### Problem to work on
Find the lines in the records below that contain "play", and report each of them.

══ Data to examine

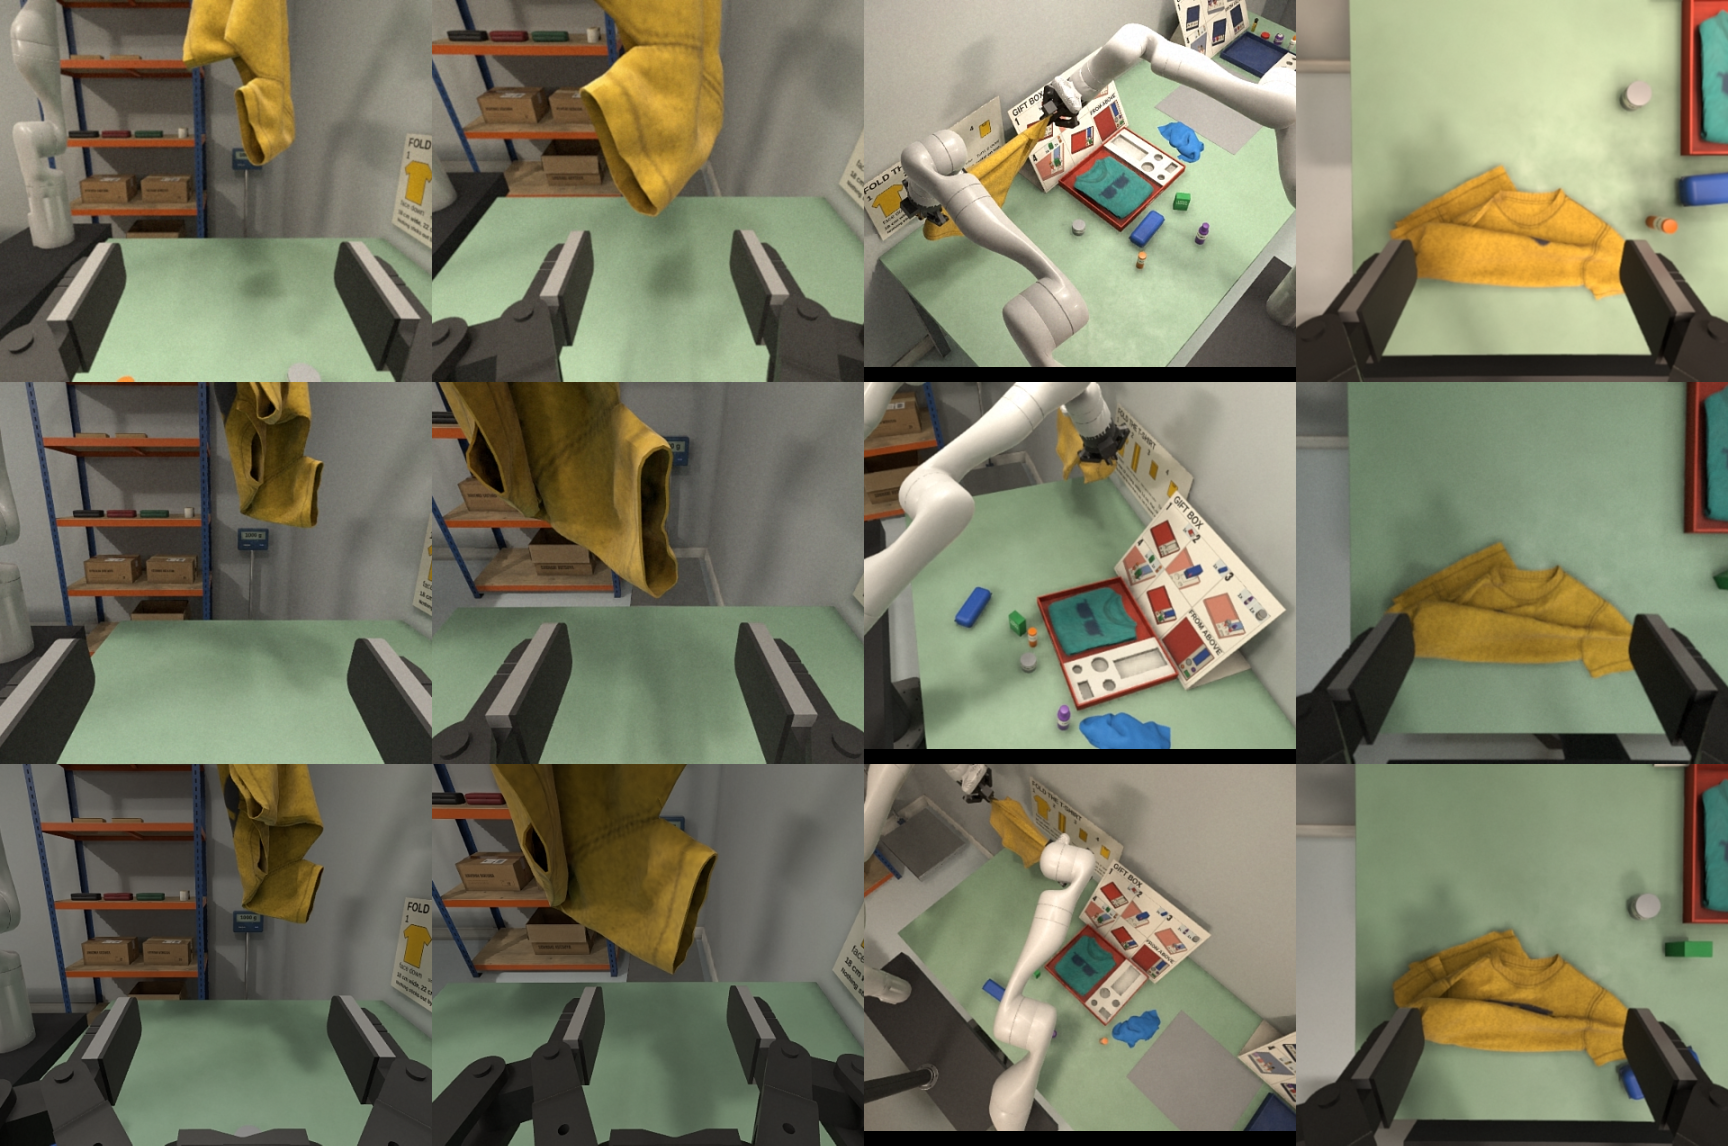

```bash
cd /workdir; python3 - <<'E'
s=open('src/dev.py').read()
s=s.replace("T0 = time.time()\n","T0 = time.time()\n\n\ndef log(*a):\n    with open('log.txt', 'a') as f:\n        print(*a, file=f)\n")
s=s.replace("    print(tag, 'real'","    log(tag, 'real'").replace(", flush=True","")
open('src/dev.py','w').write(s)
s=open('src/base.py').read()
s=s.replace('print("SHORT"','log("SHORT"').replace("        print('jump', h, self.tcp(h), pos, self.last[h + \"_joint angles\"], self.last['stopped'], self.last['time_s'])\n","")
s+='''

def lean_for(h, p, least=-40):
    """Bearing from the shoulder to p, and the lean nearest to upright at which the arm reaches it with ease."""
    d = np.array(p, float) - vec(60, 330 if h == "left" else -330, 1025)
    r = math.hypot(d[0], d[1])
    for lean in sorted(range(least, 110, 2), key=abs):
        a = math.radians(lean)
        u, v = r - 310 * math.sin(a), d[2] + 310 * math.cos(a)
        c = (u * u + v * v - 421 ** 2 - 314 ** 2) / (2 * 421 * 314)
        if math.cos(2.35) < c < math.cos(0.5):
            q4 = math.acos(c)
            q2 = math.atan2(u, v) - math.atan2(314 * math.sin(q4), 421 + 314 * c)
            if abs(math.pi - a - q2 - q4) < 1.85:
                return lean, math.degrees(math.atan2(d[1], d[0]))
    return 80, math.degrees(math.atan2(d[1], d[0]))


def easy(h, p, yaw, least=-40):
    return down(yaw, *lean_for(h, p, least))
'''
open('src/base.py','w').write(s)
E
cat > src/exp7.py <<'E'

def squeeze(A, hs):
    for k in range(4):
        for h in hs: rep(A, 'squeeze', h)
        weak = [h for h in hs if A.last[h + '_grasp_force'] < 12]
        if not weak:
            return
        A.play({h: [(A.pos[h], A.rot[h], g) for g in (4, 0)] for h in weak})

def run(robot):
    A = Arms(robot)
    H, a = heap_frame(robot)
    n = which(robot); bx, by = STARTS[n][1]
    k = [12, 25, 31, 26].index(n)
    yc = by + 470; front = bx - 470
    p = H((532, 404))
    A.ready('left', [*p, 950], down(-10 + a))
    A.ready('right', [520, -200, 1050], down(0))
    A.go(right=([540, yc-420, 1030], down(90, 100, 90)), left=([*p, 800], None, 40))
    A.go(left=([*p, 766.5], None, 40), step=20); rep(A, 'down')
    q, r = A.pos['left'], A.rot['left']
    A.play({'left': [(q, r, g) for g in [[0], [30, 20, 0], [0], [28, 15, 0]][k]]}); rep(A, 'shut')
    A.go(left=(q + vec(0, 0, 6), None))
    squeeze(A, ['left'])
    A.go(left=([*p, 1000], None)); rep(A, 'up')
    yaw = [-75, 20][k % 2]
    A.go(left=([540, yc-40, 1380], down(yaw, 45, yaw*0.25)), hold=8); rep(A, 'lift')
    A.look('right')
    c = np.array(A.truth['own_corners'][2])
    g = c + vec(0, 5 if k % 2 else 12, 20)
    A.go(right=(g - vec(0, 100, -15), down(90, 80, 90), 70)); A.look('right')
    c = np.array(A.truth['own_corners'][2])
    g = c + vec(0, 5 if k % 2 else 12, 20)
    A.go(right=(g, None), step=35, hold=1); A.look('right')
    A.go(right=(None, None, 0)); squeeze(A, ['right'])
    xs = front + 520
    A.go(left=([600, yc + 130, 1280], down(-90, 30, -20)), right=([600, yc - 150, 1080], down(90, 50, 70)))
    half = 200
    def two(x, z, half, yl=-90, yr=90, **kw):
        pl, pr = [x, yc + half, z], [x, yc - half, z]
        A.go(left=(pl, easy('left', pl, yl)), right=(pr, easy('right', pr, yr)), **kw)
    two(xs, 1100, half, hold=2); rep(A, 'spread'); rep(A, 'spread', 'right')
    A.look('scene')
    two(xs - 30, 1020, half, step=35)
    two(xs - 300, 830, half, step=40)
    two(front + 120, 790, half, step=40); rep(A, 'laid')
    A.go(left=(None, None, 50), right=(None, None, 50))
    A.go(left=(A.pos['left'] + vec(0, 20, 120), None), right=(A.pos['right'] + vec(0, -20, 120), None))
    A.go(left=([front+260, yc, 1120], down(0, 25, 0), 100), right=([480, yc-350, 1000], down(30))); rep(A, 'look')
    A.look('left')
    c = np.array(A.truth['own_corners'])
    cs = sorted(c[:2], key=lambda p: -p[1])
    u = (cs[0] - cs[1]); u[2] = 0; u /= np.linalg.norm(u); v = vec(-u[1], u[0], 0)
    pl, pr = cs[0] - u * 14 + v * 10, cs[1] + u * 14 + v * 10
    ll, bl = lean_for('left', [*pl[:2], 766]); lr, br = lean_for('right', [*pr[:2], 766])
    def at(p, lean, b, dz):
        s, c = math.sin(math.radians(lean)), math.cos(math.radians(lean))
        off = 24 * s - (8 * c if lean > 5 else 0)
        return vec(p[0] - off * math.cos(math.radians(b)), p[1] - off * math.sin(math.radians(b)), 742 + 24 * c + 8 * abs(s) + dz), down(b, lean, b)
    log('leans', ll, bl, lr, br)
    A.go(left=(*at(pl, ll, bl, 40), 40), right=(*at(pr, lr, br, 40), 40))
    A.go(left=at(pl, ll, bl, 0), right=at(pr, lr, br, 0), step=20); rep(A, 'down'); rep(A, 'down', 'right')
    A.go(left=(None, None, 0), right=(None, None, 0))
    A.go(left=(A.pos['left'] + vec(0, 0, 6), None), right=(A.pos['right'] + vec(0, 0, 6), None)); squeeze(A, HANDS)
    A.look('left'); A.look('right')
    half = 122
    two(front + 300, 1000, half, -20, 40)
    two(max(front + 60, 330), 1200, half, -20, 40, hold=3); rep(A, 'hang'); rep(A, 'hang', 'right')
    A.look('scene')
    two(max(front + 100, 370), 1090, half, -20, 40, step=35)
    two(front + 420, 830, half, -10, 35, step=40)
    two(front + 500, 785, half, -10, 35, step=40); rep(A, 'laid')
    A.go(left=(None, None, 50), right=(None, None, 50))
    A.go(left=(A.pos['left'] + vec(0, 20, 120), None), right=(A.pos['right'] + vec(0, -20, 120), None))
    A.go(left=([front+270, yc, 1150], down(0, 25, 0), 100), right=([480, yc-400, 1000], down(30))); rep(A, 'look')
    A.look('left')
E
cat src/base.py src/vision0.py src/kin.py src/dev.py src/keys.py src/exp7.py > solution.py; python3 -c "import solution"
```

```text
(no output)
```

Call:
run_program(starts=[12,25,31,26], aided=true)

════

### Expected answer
        A.play({h: [(A.pos[h], A.rot[h], g) for g in (4, 0)] for h in weak})
    A.play({'left': [(q, r, g) for g in [[0], [30, 20, 0], [0], [28, 15, 0]][k]]}); rep(A, 'shut')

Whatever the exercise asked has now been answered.